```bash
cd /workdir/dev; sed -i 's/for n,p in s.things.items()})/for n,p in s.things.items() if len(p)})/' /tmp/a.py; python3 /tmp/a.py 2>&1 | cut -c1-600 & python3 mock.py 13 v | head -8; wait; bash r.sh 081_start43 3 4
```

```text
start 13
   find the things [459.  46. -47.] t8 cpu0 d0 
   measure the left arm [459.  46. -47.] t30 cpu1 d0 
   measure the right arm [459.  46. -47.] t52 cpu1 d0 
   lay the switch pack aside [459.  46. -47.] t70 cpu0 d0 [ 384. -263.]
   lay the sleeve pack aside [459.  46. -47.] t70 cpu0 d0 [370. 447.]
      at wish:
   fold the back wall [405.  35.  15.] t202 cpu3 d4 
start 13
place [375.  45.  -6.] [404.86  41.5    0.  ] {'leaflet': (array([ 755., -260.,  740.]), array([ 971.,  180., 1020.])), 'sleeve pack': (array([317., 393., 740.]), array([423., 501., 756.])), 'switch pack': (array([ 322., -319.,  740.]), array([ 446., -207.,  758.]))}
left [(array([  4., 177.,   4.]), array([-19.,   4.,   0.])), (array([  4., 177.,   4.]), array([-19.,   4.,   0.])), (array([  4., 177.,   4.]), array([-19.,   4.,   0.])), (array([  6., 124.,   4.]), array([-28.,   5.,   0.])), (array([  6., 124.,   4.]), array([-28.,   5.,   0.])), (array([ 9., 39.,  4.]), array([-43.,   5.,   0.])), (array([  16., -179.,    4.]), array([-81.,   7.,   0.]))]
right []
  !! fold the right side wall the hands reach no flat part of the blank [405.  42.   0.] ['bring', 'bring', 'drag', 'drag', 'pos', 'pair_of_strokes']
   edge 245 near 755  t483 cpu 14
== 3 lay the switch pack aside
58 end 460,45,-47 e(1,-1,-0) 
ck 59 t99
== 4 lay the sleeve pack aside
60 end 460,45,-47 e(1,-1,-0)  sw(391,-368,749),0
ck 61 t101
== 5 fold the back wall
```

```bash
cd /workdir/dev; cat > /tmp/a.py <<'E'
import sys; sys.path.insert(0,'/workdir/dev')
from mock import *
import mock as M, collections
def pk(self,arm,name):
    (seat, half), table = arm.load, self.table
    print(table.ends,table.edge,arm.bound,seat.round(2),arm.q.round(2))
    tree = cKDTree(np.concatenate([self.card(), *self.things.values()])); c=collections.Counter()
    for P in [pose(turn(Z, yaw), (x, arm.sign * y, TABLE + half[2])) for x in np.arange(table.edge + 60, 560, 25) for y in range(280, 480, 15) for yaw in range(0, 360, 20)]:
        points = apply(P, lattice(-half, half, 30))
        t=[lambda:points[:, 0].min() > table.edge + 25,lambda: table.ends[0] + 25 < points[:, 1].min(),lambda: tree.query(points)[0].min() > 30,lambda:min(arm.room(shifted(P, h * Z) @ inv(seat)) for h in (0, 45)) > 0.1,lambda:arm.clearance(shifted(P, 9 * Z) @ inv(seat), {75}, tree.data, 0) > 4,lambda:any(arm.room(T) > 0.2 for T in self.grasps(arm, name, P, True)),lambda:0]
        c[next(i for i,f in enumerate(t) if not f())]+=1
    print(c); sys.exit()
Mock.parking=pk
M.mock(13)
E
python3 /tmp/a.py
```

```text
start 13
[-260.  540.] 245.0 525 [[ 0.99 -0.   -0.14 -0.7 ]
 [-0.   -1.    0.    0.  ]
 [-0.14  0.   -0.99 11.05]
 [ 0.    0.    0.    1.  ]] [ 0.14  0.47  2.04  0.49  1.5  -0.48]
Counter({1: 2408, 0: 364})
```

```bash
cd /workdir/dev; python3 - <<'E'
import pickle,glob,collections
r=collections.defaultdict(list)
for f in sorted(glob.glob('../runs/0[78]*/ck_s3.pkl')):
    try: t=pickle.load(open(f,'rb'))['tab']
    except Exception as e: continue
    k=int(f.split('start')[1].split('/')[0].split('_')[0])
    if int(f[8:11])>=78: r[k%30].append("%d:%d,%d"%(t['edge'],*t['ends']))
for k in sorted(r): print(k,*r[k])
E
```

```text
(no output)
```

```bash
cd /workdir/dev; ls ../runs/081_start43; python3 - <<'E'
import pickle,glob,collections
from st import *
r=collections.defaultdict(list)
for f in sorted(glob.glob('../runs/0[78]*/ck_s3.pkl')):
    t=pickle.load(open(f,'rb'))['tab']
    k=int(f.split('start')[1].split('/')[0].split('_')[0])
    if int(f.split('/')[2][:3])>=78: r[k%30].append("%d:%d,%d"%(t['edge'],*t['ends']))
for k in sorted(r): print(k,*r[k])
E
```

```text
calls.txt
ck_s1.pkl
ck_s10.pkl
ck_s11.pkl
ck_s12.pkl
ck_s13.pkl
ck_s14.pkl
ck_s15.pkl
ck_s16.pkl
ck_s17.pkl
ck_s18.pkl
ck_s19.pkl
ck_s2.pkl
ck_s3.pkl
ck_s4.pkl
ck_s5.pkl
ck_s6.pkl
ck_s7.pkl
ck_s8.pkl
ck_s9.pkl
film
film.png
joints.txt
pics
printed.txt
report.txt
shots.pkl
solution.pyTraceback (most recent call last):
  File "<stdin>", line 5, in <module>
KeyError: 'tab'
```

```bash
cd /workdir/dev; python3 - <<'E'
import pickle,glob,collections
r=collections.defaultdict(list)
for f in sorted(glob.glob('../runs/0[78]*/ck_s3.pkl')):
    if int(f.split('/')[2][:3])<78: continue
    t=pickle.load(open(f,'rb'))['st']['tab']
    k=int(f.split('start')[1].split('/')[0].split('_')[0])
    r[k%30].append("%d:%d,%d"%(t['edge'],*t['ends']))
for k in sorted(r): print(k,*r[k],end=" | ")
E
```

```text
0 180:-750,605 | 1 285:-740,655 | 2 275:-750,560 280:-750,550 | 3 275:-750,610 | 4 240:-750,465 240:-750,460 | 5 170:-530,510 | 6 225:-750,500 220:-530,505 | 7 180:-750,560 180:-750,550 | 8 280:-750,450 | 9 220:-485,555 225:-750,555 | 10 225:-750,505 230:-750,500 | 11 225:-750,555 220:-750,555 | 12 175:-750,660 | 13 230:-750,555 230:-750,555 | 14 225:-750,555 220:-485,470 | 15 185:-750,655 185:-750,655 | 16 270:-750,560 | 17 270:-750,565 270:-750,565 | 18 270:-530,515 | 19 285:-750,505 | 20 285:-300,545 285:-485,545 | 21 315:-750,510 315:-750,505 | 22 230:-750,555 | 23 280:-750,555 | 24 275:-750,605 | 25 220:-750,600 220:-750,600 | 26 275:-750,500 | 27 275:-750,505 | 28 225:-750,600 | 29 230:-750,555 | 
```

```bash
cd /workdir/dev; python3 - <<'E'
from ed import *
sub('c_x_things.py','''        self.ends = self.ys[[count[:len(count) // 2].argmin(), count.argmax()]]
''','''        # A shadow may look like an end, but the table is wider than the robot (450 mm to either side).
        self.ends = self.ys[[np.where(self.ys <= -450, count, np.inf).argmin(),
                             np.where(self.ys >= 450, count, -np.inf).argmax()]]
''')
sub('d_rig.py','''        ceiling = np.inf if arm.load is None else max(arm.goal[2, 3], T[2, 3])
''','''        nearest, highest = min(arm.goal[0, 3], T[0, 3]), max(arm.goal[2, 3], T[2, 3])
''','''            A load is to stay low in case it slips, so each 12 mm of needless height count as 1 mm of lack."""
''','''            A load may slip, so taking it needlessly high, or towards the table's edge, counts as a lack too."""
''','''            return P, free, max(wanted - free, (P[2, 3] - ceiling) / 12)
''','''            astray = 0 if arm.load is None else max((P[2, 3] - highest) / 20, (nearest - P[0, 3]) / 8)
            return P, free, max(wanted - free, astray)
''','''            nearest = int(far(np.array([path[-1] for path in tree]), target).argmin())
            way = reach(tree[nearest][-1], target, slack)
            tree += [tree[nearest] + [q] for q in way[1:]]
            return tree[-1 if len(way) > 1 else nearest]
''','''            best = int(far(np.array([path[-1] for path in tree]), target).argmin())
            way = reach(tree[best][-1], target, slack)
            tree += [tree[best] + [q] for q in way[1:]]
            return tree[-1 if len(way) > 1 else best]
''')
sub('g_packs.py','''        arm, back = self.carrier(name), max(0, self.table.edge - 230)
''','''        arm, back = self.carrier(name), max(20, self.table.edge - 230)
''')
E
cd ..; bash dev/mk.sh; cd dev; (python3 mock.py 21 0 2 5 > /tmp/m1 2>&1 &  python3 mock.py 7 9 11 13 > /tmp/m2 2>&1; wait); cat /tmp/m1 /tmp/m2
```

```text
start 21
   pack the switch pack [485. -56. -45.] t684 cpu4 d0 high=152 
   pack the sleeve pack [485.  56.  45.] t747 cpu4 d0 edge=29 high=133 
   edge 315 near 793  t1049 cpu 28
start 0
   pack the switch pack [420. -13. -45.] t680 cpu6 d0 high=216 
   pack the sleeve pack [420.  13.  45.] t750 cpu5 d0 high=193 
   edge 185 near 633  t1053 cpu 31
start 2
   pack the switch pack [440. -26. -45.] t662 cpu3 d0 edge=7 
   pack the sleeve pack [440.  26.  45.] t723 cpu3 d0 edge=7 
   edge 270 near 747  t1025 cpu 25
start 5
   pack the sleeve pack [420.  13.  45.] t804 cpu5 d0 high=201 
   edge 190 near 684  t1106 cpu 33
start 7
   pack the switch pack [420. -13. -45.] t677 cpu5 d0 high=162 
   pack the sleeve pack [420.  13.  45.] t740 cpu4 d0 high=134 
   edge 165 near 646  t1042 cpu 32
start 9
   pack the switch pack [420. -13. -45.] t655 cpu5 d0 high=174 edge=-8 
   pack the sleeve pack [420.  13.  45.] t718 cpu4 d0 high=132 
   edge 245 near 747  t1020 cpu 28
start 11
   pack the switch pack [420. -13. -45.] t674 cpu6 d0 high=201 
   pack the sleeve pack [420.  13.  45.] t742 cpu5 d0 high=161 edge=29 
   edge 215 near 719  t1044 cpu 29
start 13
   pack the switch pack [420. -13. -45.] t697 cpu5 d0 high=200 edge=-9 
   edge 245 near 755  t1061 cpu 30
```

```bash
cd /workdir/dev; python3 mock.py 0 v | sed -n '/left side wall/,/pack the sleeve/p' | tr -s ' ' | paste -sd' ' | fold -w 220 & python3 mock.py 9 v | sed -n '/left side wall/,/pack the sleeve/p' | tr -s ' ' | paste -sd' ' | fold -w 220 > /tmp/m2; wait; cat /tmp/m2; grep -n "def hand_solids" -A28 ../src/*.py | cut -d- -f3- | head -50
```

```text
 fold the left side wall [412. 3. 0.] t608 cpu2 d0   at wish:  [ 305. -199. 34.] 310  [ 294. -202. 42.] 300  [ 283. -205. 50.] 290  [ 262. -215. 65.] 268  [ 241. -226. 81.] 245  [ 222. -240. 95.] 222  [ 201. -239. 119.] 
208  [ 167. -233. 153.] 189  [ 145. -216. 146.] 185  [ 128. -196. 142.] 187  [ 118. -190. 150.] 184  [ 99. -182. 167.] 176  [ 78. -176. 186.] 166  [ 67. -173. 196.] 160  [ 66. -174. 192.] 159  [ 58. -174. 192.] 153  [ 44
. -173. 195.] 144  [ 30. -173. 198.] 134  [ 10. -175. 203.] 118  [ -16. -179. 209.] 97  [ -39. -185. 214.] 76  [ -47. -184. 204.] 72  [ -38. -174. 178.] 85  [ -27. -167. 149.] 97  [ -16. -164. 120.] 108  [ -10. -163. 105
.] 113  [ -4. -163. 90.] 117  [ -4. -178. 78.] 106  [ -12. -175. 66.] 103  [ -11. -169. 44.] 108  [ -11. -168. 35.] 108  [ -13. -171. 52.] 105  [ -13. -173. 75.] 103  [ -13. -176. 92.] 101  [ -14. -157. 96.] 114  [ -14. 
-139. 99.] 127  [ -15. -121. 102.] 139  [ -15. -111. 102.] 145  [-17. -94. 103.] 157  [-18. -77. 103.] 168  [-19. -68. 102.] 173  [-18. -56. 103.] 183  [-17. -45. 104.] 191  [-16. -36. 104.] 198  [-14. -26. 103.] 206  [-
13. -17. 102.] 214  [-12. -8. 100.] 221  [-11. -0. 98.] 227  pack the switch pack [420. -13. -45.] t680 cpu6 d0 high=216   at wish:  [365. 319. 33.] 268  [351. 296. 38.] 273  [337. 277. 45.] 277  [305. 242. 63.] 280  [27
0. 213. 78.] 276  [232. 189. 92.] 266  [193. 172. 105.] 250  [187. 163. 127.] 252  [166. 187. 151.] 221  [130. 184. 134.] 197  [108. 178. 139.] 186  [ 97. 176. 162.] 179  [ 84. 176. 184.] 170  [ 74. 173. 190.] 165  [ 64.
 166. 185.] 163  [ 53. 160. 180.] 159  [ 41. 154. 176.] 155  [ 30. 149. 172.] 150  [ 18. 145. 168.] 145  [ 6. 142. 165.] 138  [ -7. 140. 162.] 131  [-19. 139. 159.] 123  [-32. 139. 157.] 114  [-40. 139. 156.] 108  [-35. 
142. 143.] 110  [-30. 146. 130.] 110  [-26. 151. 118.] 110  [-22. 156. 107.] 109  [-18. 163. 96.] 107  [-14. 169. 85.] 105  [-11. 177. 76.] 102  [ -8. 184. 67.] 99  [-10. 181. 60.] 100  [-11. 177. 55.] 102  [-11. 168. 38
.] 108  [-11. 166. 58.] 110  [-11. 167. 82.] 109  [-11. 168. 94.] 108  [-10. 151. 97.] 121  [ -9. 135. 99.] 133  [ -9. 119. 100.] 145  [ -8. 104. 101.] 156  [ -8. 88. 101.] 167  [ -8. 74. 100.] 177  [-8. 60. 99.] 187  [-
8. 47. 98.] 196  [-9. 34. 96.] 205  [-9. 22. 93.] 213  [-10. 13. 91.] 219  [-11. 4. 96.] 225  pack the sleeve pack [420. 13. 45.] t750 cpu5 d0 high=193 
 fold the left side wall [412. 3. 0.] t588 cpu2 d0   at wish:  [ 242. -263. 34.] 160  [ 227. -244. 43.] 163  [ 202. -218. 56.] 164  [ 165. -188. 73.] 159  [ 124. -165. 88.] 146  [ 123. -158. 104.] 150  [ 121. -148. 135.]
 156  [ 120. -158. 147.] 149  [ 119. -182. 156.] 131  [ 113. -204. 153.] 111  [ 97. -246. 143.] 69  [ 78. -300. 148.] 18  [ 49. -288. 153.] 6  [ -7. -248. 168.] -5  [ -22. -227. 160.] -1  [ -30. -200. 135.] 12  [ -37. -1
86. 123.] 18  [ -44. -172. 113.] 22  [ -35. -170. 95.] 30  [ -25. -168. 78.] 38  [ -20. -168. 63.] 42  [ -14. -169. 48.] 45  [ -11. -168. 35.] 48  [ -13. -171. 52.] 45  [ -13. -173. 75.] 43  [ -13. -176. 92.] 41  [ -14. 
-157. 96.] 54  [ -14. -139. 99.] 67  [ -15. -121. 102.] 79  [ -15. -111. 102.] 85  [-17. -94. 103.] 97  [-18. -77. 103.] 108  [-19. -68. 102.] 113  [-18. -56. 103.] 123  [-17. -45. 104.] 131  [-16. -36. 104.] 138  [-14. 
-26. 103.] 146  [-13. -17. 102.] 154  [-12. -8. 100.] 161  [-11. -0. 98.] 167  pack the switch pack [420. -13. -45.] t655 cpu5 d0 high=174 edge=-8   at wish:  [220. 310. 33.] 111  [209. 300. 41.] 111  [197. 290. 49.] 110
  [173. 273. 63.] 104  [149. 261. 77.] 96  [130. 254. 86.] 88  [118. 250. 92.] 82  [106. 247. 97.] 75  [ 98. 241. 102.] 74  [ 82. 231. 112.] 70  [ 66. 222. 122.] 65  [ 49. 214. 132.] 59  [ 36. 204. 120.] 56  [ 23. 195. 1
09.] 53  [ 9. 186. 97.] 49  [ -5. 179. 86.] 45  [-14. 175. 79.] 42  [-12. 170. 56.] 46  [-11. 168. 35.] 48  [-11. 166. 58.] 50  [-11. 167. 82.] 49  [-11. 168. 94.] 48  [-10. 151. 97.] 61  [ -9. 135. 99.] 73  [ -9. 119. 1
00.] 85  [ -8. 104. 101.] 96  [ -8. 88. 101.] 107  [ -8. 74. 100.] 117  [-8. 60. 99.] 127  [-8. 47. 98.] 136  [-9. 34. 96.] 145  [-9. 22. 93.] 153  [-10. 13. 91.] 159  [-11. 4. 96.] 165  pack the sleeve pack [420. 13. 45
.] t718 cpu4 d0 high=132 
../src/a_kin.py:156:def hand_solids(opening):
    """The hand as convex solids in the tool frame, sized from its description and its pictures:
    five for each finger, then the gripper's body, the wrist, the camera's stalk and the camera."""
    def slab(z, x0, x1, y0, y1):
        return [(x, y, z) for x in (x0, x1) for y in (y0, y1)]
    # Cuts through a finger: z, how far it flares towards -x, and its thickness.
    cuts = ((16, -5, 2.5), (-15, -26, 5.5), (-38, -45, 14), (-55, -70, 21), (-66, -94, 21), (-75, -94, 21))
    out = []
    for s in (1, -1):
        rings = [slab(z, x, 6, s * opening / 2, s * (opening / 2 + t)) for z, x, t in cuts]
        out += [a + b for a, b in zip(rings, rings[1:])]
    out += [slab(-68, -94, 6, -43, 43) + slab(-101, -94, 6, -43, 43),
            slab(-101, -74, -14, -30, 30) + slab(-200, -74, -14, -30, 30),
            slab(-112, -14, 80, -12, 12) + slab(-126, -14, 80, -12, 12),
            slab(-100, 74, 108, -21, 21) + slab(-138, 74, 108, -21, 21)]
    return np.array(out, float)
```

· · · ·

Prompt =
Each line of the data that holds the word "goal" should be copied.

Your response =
sub('d_rig.py','''        ceiling = np.inf if arm.load is None else max(arm.goal[2, 3], T[2, 3])
''','''        nearest, highest = min(arm.goal[0, 3], T[0, 3]), max(arm.goal[2, 3], T[2, 3])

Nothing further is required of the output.